[R] Use of R in clinical trials
John Sorkin
jsorkin at grecc.umaryland.edu
Thu Feb 18 13:12:32 CET 2010
It is easy to devolve into visceral response mode, lose objectivity and slip into intolerance. R, S, S-Plus, SAS, PASW (nee SPSS), STATA, are all tools. Each has strengths and weaknesses. No one is inherently better, or worse than the other.
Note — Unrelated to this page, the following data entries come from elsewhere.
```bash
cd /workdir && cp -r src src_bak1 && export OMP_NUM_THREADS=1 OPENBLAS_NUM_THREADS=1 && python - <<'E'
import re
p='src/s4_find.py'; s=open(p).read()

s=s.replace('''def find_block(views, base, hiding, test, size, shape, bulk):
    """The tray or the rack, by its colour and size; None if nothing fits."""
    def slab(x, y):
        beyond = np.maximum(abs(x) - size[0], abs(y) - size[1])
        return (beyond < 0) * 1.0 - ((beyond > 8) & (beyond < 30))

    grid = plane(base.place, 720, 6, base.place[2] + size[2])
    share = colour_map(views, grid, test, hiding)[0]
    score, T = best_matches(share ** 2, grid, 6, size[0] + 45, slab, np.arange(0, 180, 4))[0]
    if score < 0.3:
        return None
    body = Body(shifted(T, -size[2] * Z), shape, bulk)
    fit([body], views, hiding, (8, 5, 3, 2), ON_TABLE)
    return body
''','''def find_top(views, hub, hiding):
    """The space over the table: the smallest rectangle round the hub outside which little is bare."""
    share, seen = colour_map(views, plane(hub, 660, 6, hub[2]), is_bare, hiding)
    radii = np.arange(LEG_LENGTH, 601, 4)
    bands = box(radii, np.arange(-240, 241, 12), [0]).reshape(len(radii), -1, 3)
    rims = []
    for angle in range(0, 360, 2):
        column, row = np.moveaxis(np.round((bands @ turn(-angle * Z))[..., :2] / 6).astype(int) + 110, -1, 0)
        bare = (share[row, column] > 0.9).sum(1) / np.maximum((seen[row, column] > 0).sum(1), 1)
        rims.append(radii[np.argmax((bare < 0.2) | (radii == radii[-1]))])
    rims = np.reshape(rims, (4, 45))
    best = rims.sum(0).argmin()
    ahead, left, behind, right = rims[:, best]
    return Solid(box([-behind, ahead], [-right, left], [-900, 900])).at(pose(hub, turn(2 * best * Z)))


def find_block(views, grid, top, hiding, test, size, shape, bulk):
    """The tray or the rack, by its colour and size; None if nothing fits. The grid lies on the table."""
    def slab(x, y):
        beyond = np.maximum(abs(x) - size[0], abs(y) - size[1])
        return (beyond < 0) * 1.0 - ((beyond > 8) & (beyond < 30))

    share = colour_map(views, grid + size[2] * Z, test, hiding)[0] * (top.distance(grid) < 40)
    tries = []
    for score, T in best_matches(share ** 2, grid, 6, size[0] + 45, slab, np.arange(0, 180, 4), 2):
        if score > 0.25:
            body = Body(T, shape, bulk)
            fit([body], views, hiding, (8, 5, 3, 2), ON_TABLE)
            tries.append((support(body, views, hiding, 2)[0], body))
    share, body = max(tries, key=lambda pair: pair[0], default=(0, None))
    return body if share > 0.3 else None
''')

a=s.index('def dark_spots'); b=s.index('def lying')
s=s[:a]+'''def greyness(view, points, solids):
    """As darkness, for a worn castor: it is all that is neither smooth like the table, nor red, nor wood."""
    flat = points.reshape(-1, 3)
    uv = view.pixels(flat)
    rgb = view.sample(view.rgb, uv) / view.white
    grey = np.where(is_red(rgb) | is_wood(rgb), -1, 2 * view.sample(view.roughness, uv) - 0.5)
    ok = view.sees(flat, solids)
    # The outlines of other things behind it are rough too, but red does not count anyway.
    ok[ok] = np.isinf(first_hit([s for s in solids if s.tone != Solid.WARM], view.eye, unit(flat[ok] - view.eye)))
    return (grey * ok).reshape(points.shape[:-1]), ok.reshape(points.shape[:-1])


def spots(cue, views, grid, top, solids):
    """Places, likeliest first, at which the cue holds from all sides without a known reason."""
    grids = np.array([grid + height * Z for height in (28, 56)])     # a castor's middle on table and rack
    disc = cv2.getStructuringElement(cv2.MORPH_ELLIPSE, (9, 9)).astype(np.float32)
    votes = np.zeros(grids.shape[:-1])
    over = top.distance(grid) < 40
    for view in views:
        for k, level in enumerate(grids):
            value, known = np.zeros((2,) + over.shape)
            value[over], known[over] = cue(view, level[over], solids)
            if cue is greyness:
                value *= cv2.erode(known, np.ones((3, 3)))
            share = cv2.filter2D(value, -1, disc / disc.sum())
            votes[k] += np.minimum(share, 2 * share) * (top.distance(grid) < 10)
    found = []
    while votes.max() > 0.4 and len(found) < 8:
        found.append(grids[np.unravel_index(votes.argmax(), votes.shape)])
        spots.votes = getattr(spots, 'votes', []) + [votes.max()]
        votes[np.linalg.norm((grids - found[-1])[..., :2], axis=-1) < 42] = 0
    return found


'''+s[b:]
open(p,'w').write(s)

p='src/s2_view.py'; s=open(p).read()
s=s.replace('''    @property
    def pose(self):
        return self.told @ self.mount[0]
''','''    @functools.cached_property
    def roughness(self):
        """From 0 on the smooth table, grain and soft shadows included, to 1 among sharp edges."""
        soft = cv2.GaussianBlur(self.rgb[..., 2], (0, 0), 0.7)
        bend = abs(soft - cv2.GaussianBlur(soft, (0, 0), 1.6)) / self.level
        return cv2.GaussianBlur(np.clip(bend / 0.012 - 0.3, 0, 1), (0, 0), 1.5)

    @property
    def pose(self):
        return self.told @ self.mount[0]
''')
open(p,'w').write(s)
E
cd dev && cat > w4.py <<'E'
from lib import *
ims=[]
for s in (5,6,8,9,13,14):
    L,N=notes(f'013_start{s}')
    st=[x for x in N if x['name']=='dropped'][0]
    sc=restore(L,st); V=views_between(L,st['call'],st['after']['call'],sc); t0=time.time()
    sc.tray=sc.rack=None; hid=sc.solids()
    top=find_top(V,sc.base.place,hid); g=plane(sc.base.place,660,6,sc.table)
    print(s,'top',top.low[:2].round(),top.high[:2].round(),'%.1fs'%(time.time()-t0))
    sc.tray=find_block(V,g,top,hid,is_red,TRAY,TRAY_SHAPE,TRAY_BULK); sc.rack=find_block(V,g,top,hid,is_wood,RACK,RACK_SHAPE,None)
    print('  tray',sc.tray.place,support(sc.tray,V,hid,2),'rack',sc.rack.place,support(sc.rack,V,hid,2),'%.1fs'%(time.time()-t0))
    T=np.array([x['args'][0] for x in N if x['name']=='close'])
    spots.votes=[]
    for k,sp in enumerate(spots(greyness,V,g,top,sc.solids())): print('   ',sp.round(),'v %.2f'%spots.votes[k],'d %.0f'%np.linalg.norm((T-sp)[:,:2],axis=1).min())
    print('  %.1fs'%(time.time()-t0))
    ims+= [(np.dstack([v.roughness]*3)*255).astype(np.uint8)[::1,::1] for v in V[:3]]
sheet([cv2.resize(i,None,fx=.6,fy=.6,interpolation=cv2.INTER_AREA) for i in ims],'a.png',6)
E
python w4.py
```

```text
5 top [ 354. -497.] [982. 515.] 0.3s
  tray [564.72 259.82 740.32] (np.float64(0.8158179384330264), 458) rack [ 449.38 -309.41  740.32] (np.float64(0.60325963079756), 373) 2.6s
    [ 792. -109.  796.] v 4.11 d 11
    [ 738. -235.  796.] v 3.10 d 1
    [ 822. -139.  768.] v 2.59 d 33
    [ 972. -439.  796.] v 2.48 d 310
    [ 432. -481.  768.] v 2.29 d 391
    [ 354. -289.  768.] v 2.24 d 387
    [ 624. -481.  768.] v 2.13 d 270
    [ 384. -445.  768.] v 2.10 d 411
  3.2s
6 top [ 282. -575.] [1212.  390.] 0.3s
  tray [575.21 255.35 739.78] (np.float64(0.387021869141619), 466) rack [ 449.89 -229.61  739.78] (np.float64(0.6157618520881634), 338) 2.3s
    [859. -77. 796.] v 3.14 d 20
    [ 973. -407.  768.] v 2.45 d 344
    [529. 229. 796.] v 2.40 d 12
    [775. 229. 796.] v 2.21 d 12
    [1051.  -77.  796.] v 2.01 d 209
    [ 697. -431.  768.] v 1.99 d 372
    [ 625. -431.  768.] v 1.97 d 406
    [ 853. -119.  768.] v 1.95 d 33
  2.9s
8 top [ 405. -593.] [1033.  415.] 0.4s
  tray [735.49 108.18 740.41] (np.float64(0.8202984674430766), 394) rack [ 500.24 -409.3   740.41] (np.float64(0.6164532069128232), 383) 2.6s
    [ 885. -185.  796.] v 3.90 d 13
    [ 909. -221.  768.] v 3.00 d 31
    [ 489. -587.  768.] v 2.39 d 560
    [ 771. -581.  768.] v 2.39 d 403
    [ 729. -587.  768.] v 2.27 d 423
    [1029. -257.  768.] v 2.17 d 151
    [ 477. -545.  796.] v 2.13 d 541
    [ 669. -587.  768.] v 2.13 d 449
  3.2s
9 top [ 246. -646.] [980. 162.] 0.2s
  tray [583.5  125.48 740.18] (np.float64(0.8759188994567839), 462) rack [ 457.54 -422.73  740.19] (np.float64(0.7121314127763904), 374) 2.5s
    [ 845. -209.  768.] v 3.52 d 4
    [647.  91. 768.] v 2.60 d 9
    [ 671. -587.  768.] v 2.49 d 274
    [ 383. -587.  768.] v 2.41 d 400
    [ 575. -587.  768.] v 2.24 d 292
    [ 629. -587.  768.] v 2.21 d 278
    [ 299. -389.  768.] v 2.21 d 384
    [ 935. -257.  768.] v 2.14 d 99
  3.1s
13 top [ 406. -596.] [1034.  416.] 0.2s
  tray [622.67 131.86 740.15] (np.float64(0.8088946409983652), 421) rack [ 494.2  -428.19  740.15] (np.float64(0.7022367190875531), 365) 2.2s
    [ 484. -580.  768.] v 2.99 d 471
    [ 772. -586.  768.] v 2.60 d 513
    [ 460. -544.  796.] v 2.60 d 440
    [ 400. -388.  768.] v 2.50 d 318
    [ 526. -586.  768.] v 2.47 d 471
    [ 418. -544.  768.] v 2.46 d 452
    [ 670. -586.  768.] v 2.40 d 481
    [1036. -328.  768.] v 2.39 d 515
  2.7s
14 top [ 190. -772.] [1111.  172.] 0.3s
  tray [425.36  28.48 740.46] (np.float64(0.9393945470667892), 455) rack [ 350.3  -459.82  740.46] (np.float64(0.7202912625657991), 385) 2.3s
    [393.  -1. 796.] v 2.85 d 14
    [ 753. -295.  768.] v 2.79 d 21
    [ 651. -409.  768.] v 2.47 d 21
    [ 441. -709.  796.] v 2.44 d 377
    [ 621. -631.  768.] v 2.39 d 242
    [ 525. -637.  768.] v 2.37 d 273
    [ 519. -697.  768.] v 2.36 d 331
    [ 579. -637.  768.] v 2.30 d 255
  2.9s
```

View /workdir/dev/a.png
The quality of the results produced by anyone of them is a function of the abilities of the person who manipulates them. Don't expect quality work from any program unless the person running the program knows what he, or she is doing!
John
John Sorkin
JSorkin at grecc.umaryland.edu
-----Original Message-----
From: Liviu Andronic <landronimirc at gmail.com>
Cc: <r-help at r-project.org>
To: Frank E Harrell Jr <f.harrell at vanderbilt.edu>
Cc: Cody Hamilton <cody.shawn at yahoo.com>
Sent: 2/18/2010 4:29:27 AM
Subject: Re: [R] Use of R in clinical trials
On 2/18/10, Frank E Harrell Jr <f.harrell at vanderbilt.edu> wrote:
> How amazing that SAS is still used to produce reports that reviewers hate
> and that requires tedious low-level programming. R + LaTeX has it all over
>
To simplify things, R + LyX could also be a solution.